Conflict is also viewed as a problem with lack of clarity or information—a 
systems problem. Since the circle plans its own work, writes its role 
descriptions, etc., these are within the team’s control. Ther commitment is to 
ensure that everyone can participate/work well/happily/productively. 

The ultimate goal of sociocracy is harmony. The purpose of argument and consent 
is to establish and maintain harmony.

There was once a discussion on the list about a table of people at dinner who 
would argue politics or other subjects regularly. The person who raised the 
issue felt it was inappropriate behavior and used it as an example of what "we 
don’t do.”

One comment was from a person who had two uncles that argued equal rights, 
injustice, politics, and everything else at family dinners. She said her family 
viewed it as entertainment. Like a cheap date. I have a friend who said her 
partner saw everything as a policy debate, a political statement. Even “pass 
the butter” could result in a heated debate on some basis. 
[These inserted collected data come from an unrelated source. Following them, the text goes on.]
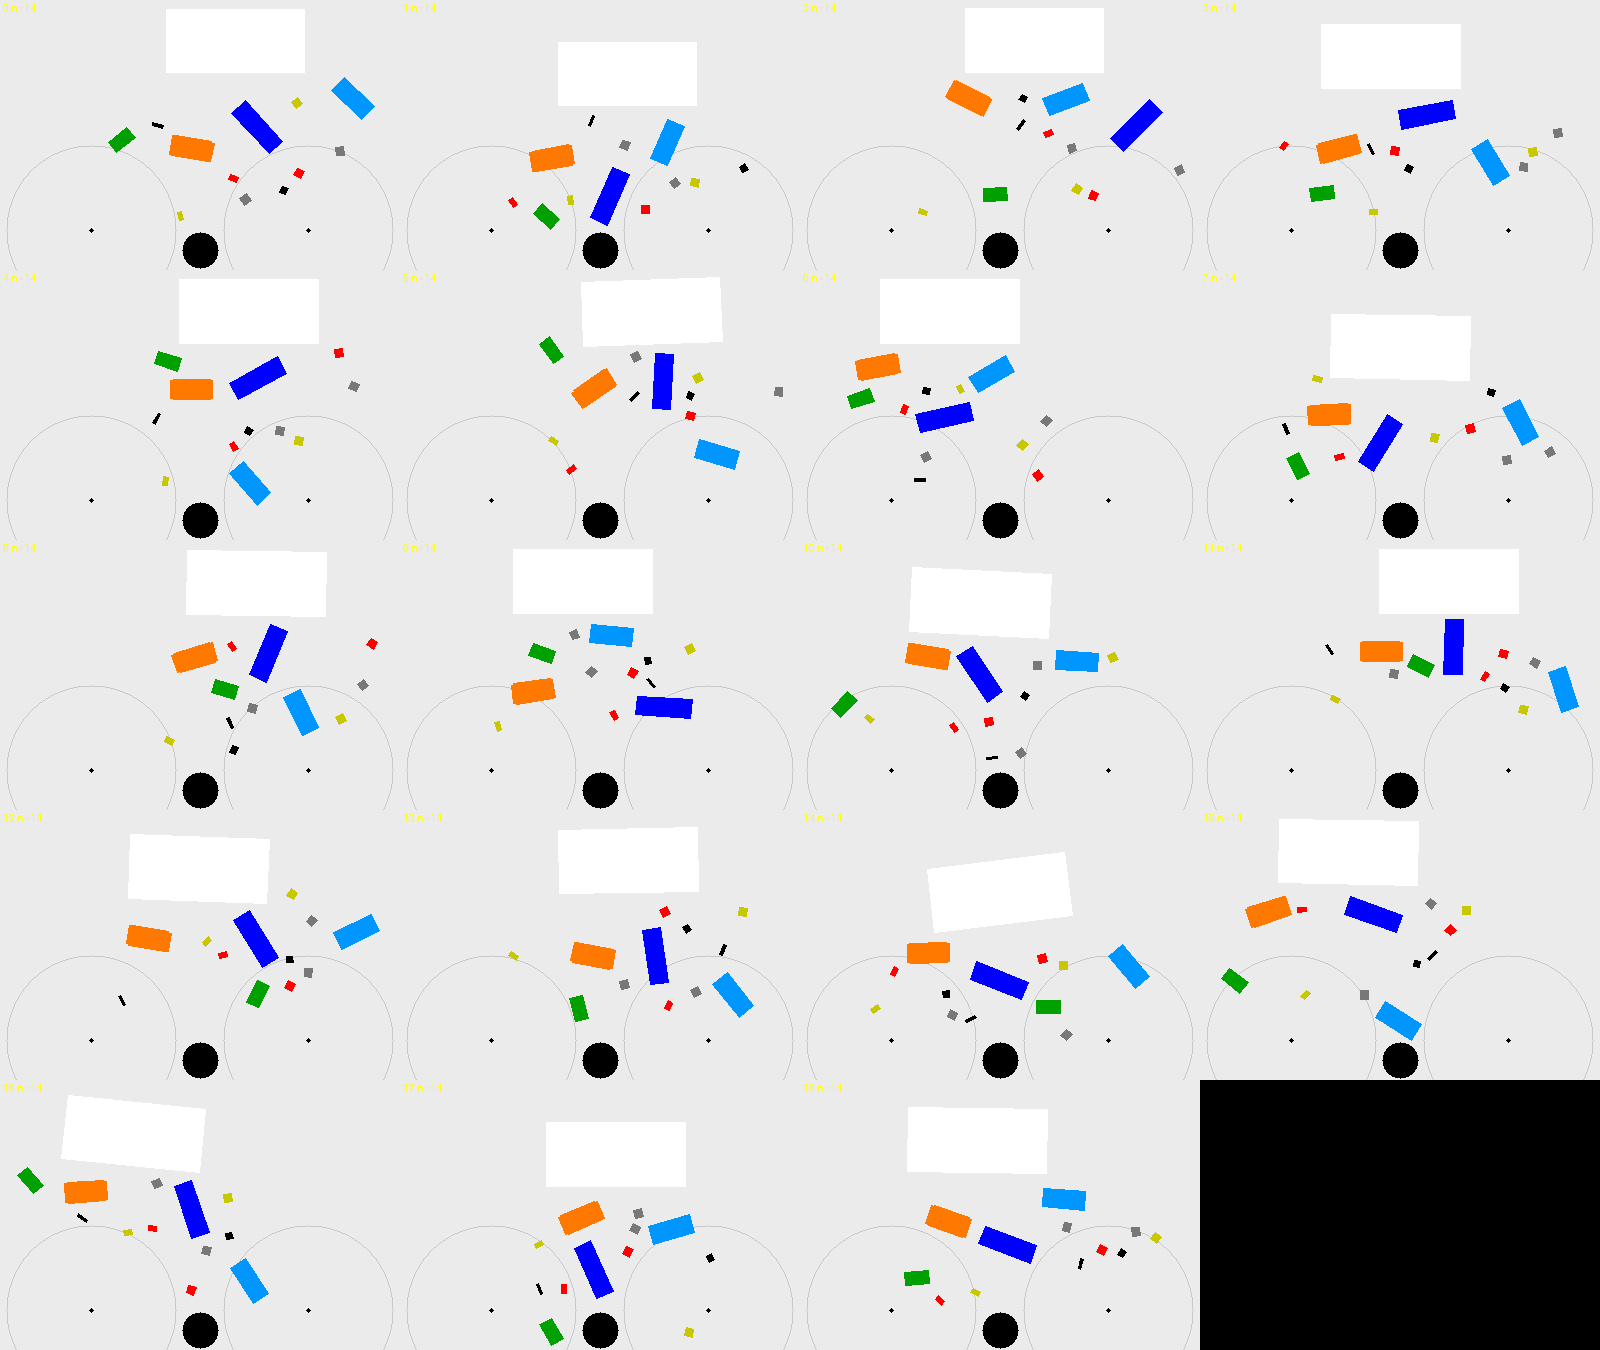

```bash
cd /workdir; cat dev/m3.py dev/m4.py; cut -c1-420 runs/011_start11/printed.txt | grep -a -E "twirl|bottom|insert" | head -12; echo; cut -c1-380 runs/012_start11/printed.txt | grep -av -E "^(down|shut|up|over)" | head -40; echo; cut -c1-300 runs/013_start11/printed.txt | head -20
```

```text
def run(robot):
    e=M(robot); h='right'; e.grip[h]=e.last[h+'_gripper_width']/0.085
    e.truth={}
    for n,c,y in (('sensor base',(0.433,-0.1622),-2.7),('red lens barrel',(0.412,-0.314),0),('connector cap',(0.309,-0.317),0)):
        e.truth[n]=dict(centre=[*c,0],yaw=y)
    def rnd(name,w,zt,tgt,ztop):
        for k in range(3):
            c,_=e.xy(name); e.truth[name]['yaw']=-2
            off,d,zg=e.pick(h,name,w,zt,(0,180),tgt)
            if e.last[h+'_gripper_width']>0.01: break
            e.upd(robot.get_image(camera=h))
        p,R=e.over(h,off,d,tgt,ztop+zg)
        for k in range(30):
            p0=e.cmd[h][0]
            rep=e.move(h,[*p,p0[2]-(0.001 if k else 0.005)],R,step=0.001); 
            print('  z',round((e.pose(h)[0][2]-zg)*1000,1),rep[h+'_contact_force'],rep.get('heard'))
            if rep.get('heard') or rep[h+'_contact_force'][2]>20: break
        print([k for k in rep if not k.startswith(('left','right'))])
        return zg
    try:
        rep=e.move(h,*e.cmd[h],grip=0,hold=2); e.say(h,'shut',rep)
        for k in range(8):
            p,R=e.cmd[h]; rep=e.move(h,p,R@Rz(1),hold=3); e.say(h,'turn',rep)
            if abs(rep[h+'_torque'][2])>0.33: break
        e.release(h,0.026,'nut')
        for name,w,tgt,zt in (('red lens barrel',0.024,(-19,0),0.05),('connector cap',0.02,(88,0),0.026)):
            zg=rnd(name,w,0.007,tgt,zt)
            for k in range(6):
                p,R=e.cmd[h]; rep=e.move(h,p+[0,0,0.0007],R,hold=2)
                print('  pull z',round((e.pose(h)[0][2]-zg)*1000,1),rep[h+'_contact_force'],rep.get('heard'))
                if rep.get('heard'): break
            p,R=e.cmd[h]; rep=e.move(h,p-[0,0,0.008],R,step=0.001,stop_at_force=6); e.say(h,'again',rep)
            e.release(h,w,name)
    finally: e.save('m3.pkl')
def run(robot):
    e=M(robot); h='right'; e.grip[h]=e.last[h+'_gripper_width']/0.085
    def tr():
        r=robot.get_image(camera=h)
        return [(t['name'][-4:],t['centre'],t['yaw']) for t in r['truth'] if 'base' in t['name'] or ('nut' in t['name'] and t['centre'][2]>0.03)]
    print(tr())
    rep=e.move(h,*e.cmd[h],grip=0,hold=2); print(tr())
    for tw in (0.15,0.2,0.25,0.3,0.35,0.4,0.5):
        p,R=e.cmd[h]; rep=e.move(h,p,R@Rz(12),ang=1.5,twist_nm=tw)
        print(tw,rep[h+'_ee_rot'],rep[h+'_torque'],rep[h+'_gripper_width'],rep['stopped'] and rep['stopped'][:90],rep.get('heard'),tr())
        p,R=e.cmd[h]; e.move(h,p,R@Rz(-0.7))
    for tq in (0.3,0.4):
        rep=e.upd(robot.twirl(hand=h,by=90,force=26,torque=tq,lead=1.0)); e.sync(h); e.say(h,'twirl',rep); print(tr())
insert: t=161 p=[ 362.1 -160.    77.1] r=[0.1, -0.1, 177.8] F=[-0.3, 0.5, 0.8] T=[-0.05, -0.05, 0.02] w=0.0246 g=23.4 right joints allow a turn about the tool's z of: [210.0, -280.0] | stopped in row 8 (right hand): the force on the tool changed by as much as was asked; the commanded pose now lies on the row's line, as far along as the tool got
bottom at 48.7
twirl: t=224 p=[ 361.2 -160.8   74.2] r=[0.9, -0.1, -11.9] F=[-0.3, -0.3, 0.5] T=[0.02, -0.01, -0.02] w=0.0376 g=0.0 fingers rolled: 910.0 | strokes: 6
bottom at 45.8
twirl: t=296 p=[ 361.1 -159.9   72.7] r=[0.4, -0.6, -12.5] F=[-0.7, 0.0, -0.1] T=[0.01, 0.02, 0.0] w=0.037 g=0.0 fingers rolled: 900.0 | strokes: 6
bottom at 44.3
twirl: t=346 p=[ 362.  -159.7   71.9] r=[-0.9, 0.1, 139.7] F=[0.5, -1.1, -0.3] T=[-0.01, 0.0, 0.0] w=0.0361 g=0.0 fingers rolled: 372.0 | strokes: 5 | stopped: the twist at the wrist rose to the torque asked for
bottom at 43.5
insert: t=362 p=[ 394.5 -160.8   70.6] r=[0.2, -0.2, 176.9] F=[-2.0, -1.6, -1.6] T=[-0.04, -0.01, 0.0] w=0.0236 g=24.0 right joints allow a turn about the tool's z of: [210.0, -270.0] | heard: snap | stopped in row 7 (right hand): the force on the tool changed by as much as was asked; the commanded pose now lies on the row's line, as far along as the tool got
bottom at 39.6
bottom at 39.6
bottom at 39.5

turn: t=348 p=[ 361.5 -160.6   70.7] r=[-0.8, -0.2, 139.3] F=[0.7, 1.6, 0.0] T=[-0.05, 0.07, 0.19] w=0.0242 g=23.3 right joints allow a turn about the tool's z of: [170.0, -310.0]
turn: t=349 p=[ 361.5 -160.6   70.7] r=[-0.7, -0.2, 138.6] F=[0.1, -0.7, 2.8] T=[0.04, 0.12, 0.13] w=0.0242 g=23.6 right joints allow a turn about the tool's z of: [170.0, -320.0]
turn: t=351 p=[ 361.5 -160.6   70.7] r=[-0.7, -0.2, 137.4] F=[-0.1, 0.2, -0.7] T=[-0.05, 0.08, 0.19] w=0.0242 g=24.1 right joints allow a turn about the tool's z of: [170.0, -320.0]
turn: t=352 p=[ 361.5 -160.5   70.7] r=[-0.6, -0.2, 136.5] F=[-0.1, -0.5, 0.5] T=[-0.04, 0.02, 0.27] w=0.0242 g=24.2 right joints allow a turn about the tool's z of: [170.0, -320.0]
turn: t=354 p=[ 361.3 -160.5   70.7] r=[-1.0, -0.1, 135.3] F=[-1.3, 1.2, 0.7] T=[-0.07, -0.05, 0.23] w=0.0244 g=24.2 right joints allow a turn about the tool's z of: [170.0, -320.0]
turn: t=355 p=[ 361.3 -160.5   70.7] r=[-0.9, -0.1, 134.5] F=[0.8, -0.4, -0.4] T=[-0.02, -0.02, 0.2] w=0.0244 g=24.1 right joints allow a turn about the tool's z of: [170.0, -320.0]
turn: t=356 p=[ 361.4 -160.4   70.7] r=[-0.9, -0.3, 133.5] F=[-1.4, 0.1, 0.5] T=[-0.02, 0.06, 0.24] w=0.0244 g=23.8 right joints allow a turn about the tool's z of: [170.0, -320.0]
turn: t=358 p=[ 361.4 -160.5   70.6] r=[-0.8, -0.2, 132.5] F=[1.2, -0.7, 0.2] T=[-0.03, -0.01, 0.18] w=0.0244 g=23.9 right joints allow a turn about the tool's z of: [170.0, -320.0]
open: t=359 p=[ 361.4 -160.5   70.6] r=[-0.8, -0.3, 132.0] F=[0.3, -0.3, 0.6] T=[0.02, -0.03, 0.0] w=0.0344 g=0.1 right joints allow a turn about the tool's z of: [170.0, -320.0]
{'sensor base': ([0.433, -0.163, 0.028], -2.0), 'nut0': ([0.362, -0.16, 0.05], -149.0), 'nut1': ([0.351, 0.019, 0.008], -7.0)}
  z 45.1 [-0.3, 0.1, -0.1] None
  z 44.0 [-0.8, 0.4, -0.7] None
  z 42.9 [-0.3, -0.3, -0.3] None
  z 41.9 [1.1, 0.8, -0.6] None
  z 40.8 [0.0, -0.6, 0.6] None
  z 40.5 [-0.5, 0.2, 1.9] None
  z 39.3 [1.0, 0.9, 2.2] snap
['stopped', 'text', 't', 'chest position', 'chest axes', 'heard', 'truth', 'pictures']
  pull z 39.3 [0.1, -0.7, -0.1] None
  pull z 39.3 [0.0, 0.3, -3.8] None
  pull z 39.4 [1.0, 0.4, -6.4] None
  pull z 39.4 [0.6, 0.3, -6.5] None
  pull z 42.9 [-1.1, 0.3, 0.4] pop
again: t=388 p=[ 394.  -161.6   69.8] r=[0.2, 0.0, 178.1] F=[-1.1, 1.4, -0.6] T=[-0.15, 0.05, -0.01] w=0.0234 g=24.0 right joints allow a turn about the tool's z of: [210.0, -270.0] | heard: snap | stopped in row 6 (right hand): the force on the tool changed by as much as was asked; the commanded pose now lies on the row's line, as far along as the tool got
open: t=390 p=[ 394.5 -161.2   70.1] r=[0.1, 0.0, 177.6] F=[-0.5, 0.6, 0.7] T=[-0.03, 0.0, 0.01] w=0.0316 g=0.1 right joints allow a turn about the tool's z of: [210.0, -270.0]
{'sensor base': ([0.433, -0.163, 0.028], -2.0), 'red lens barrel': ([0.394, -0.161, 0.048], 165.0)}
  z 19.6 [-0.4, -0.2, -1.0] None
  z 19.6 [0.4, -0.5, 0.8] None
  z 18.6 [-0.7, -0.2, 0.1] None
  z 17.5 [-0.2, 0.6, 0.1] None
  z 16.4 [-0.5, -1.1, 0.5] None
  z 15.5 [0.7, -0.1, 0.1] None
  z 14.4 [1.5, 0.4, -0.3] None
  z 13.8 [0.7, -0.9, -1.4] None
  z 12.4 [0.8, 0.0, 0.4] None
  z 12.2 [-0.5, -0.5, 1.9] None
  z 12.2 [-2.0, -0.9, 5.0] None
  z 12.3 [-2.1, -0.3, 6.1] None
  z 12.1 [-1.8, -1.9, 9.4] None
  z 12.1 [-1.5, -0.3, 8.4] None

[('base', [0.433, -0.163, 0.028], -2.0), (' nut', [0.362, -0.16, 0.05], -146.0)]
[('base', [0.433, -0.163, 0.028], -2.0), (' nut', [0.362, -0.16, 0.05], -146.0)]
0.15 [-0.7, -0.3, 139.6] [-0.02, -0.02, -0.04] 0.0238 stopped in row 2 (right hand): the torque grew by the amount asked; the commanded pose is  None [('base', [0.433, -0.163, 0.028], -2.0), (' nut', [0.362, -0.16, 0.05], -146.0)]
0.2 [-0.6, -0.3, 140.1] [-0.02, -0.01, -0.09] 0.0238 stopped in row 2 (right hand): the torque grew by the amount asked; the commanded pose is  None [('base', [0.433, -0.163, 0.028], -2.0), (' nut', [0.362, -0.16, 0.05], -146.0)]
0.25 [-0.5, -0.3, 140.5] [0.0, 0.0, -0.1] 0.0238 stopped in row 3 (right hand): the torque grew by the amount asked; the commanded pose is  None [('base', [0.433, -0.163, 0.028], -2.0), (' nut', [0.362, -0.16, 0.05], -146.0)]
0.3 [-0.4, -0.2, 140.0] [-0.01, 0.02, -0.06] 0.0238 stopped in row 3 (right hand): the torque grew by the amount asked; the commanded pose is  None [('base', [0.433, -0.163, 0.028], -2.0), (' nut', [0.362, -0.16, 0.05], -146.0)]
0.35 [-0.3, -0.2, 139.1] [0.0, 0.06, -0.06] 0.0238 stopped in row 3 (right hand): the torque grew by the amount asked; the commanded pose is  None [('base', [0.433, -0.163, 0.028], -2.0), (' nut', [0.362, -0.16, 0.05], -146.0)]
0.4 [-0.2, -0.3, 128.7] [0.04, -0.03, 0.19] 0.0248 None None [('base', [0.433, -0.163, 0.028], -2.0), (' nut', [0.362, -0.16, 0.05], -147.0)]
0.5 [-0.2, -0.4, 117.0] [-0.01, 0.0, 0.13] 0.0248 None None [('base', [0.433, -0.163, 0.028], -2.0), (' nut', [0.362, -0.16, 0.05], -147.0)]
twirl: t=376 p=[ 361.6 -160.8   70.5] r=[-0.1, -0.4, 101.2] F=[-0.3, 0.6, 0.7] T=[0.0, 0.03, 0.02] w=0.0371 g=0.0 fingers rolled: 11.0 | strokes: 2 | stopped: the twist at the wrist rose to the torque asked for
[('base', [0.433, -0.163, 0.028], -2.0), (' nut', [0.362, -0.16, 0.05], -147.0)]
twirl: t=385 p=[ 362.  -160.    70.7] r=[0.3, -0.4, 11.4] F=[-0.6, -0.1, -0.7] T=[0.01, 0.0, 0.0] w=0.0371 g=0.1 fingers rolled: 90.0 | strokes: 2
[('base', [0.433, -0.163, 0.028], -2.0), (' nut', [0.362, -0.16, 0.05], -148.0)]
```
I actually miss the heat in our early membership meetings with people yelling, 
pounding on tables, walking out. Once we were confronted with Person A 
protesting that Person B had thrown a chair at her. Person B admitted to 
throwing a chair but he said he didn’t throw it at her. He just threw it across 
the room.

Sometimes I wish that there were exercises that desensitized people to yelling 
and arguing and having to stand up for themselves when they thought they were 
being criticized. They seem to be directed to keeping everyone "nice.” it’s all 
well and good to feel compassionate when compassion is helpful. But it doesn’t 
usually mean much when people are arguing points of view.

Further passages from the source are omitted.